Остается домашняя жизнь. Довольно редко бывает так, что там еще сочетаются две души, одинаково чистые и ясные, настроенные на один основной тон свободы, в гармоничном созвучии, которое не может быть нарушено никаким внешним диссонансом. А обыкновенно как раз брак и домашняя жизнь становятся, в свою очередь, только новыми оковами, нести которые тонко чувствующему человеку, может быть, тяжелее, чем все иное, потому что здесь ищет своего удовлетворения самая интимная в жизни личности потребность, потребность сердца, и как часто безуспешно. И как, должно быть, тяжело в жизни, столь полной несвободы, как наша, достичь того, чтобы в этом нежнейшем, наиболее чувствительном отношении на продолжительное время установилась полная взаимная свобода! Поэтому расшатанность брака в кругах, где еще осталось крайне чуткое чувство чистоты и глубины личных отношений двух душ, не является фактом, который мог бы поразить нас. И тут, следовательно, не следует обвинять, да и не надо извинять, а нужно понять и, конечно, чувствовать в этом призыв к серьезному раздумью над тем, куда, собственно, ведет нас наша духовная и душевная культура.

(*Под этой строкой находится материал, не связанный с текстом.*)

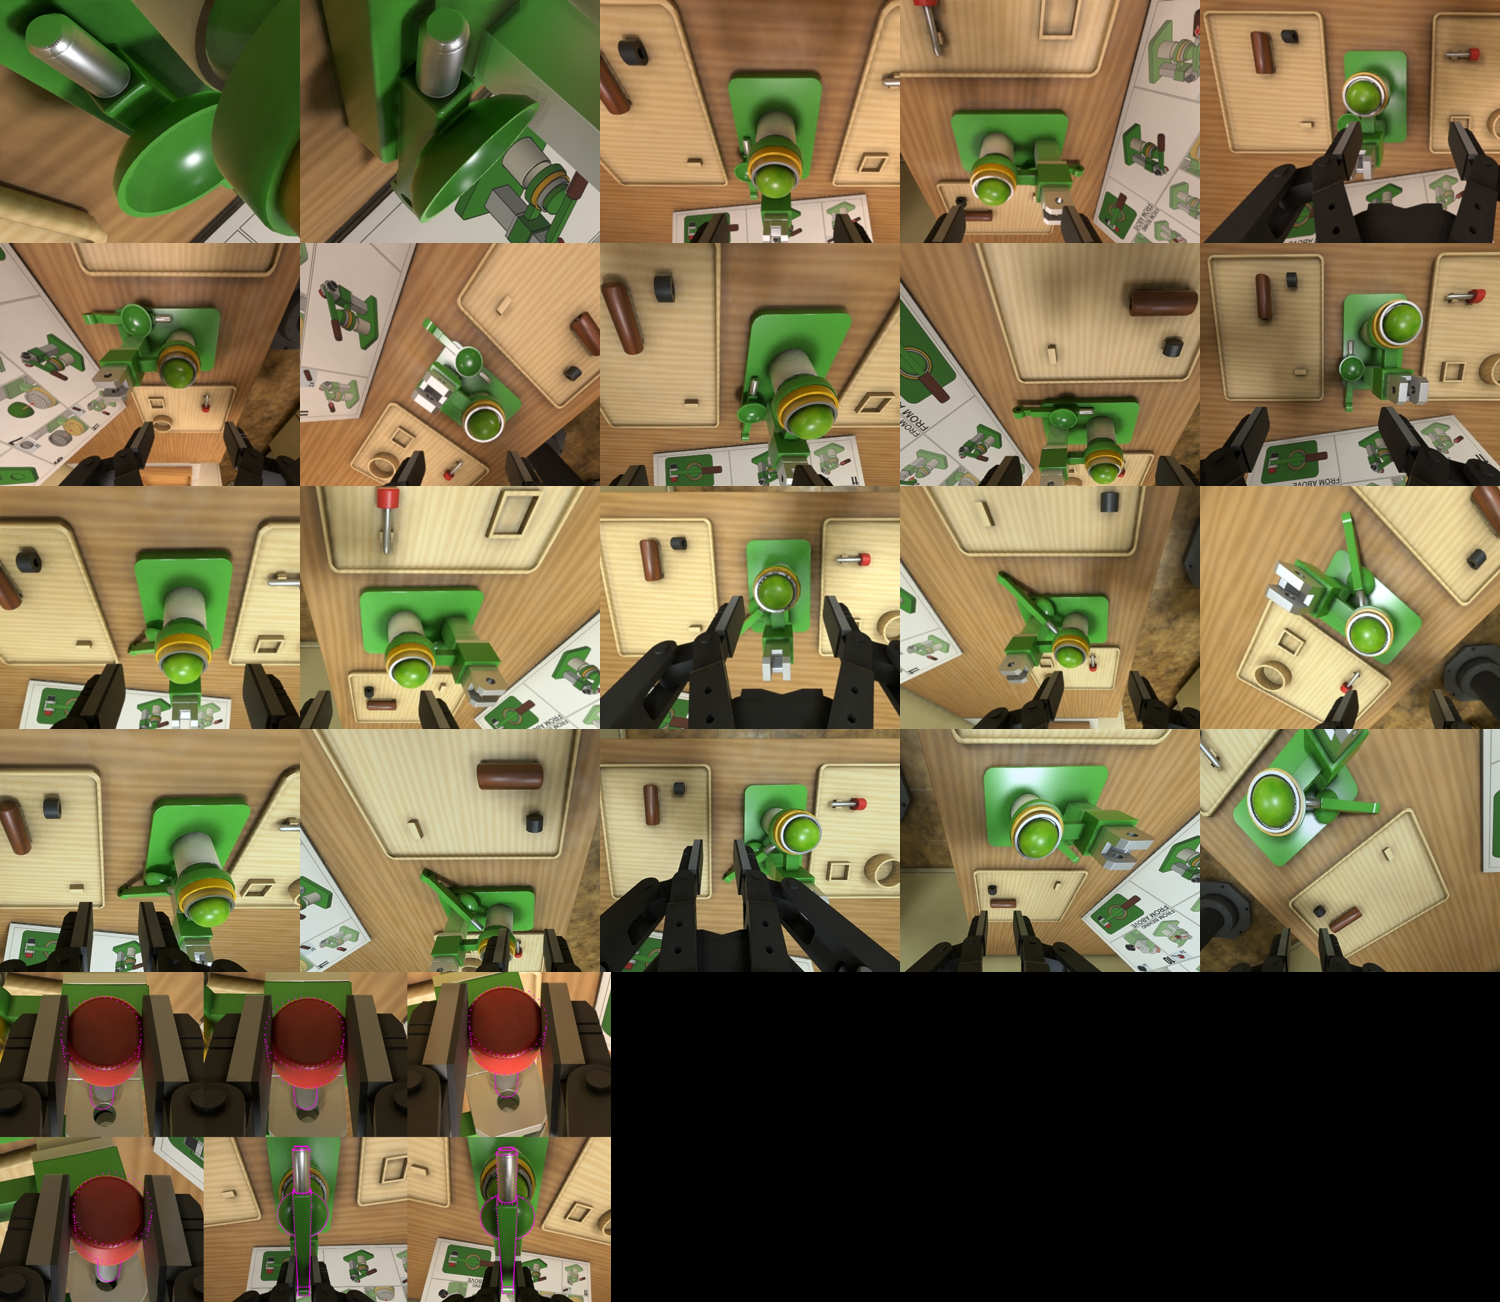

Остается последнее: бегство в объятия природы, пока есть еще природа и дикая погоня за техническими завоеваниями не опустошила ее у нас совершенно; или в объятия искусства, которое тоже, к сожалению, часто довольно дисгармонично взывает, ища здорового воздуха свободы; или, наконец, бегство в лоно религии, – она как гуманная религия, как ее мыслили себе, лелеяли и переживали наши отцы, несомненно не менее нуждалась в свободе и поэтому в наше время испытывает очевидную нужду в ней, но все-таки еще имеет возможность воздвигнуть в самом сокровенном уголке сердца свой алтарь. Тем не менее при всем том люди чувствуют себя в совершенно несвободной обстановке, как изгнанные на чужбину. Любовь к свободе лелеют в себе приблизительно так, как питает любовь к отечеству тот, у кого настоящее отечество отнято чужеземной властью.